Certes, en Afrique, on a vu des exemples réussis de désarmement. D’anciens rebelles ont déposé les armes, en contrepartie d’une indemnisation qui leur permette de se réinsérer dans la vie civile.

Encore faut-il qu’une telle indemnité soit conséquente et nourrisse son homme. Ceux qui persistent à garder leur arme par-devers eux ne sont pas prêts à la lâcher pour l’ombre. En effet, à quoi bon remettre sa Kalachnikov pour des pécadilles alors qu’on pourrait gagner sa vie en braquant des voyageurs ou en cambriolant des banques ? D’ailleurs, l’expérience a prouvé que là où on a suscité des milices, on a créé aussi le goût du pouvoir, et ces groupes armés n’ont pas hésité à passer du statut de subordonnés à celui de maîtres du jeu politique.

Avant de terminer, cher neveu, tu as dû apprendre, comme moi, qu’au cours d’une réunion internationale consacrée au cacao, dont la Côte d’Ivoire est le premier producteur, des délégués ivoiriens ont pointé un doigt accusateur sur le Burkina. Le péché de notre pays, selon eux, ce serait selon l’acte d’accusation, d’être désormais une "république cacaoyère", exportatrice de ce produit sans en cultiver. Je pense qu’il faudrait être juste. Le Burkina n’est qu’un pays de transit du cacao. Ceux qui s’en plaignent savent quels sont ceux qui font transiter le cacao par le Burkina.

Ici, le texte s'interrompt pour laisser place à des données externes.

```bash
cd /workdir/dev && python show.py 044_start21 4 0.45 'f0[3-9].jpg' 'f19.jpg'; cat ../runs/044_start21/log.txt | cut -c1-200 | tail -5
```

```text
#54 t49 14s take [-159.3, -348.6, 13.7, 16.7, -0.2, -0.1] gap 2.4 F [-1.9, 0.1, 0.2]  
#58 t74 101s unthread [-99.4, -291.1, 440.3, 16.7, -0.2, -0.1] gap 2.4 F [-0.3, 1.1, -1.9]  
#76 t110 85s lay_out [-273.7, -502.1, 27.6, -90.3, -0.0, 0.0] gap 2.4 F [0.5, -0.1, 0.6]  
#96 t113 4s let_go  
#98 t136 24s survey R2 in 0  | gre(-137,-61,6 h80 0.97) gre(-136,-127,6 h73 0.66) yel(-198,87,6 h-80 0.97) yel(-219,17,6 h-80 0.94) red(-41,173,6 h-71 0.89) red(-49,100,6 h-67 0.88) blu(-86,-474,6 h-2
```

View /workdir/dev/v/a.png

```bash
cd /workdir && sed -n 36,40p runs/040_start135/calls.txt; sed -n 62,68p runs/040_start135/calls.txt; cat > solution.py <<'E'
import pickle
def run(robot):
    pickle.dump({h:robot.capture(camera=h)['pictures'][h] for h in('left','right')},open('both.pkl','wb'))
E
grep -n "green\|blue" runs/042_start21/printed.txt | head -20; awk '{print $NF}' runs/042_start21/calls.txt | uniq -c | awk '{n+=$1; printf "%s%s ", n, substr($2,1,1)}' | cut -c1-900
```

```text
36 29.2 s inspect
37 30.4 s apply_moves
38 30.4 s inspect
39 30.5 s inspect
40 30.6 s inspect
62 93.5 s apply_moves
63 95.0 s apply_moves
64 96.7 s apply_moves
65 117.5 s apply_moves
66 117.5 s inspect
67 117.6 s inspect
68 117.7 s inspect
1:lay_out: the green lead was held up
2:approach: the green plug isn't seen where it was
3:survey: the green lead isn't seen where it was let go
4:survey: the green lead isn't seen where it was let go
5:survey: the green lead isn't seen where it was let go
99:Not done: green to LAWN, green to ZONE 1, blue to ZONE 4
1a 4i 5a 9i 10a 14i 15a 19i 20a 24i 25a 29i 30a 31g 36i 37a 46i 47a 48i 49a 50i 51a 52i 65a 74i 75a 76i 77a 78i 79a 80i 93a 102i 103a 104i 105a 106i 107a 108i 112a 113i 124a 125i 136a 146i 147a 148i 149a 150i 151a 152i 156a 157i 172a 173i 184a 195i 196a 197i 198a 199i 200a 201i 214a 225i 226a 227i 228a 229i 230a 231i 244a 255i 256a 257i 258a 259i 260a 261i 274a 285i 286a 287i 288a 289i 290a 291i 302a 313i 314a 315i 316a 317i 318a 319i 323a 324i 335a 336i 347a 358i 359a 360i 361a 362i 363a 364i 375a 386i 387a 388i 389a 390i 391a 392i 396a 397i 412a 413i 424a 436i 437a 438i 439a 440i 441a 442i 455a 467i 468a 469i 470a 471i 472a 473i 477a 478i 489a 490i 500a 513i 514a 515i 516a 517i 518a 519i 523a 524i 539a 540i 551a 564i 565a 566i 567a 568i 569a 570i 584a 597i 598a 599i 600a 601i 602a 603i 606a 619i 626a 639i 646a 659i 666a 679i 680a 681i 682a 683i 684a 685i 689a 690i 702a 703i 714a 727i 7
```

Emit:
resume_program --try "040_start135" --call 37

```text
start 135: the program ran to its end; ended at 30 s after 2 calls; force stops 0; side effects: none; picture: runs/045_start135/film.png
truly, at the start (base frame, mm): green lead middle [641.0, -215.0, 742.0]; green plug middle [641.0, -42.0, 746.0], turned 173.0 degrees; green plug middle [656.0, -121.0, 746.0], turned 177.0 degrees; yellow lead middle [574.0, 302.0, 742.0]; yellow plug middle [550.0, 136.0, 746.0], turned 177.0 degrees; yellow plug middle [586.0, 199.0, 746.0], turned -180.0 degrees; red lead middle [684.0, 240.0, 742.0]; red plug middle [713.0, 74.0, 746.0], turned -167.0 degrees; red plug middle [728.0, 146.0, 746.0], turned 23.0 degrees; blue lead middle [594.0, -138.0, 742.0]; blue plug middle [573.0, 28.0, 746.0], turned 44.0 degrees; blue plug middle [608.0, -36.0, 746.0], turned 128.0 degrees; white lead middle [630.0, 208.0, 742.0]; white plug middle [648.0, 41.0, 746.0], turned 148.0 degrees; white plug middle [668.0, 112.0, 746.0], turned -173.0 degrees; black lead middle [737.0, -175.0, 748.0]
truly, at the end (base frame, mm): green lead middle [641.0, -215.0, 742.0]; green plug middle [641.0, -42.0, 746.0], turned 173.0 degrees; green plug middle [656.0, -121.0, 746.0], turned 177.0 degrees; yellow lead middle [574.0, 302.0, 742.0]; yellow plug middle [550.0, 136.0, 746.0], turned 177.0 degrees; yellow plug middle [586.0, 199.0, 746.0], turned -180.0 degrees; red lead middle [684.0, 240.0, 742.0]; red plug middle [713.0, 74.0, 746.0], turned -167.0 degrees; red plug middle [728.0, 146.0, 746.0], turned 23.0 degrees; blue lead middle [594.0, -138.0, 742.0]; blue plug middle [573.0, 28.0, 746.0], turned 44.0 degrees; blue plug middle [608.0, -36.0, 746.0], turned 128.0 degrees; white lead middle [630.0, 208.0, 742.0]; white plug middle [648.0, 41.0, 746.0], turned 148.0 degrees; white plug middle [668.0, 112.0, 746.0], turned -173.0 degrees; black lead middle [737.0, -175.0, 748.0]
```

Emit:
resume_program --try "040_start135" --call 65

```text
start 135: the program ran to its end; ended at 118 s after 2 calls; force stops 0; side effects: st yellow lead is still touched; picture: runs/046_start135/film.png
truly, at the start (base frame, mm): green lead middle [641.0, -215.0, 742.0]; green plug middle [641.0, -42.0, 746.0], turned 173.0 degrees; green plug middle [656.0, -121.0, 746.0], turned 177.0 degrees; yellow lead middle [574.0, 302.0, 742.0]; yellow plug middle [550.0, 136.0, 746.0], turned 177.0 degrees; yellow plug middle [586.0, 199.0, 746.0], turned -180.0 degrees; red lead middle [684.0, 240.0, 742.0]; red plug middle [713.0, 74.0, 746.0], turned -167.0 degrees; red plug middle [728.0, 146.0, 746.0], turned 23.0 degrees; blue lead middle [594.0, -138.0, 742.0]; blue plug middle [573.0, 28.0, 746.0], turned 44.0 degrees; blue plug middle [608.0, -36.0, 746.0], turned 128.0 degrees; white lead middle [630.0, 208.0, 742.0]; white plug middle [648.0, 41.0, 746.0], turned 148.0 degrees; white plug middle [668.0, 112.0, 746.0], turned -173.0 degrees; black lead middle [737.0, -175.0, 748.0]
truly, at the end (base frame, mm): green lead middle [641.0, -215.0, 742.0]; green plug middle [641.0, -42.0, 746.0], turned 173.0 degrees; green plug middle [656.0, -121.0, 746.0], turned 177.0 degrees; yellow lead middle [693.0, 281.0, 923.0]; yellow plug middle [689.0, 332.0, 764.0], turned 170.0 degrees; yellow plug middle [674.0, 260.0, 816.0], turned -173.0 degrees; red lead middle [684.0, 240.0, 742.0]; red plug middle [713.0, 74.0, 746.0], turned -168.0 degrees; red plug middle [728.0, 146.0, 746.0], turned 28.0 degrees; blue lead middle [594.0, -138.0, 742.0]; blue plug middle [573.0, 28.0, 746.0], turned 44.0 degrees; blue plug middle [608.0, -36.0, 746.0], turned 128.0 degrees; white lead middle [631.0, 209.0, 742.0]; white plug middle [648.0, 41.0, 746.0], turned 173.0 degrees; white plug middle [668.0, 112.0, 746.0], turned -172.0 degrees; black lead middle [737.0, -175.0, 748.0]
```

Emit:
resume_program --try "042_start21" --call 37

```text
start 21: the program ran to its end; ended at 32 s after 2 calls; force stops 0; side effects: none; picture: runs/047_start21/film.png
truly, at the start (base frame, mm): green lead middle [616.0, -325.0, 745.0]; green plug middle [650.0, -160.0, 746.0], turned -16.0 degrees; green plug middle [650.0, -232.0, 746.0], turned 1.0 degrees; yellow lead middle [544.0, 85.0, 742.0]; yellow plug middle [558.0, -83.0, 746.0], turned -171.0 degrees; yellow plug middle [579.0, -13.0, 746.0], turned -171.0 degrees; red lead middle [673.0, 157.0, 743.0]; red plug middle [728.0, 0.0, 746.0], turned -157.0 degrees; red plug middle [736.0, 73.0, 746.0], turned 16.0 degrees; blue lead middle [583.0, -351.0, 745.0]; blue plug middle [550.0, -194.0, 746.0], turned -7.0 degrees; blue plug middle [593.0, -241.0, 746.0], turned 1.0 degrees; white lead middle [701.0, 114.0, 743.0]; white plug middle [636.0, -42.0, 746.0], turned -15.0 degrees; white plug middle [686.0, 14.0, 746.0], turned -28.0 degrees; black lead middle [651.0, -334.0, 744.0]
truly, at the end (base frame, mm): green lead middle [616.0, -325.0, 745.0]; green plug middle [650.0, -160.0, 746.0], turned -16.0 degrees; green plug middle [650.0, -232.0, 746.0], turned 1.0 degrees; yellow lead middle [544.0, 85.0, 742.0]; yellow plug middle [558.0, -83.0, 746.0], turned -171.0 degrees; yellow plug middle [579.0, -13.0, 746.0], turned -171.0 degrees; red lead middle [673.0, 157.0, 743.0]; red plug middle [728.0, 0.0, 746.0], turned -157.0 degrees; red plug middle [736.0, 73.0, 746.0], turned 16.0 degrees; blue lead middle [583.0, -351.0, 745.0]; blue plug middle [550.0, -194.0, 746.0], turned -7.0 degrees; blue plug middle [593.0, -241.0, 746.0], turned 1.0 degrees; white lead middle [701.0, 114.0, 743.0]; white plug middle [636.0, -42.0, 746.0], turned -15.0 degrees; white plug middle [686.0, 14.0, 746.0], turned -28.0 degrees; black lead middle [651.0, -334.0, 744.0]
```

Nous reprocher de profiter des retombées de ce commerce relève d’une étroitesse d’esprit. Evidemment, on les comprend, sans toutefois les excuser ; certaines autorités ivoiriennes n’ont jamais manqué l’occasion de diaboliser le Burkina. A telle enseigne que l’on se demande si elles ne sont pas tout simplement contre le développement de notre pays. Depuis que des études avaient prouvé que la transformation du beurre du karité donnait un excellent chocolat, les Ivoiriens étaient montés sur leurs cacaoyers pour mener une campagne d’hostilité à l’encontre du Burkina. D’ailleurs, dès lors que les chercheurs burkinabè cherchent et trouvent, selon nos responsables, je ne sais pas pourquoi on ne mènerait pas des études pour voir les possibilités d’adaptation de cette plante à notre sol.

Très cher neveu. J’allais oublier de te dire que les politiciens ivoiriens, au lieu d’aider honnêtement le Premier ministre à gérer le peu de temps qui reste pour sortir de la crise, croient naïvement que le temps va suspendre son vol et obéir à leurs caprices.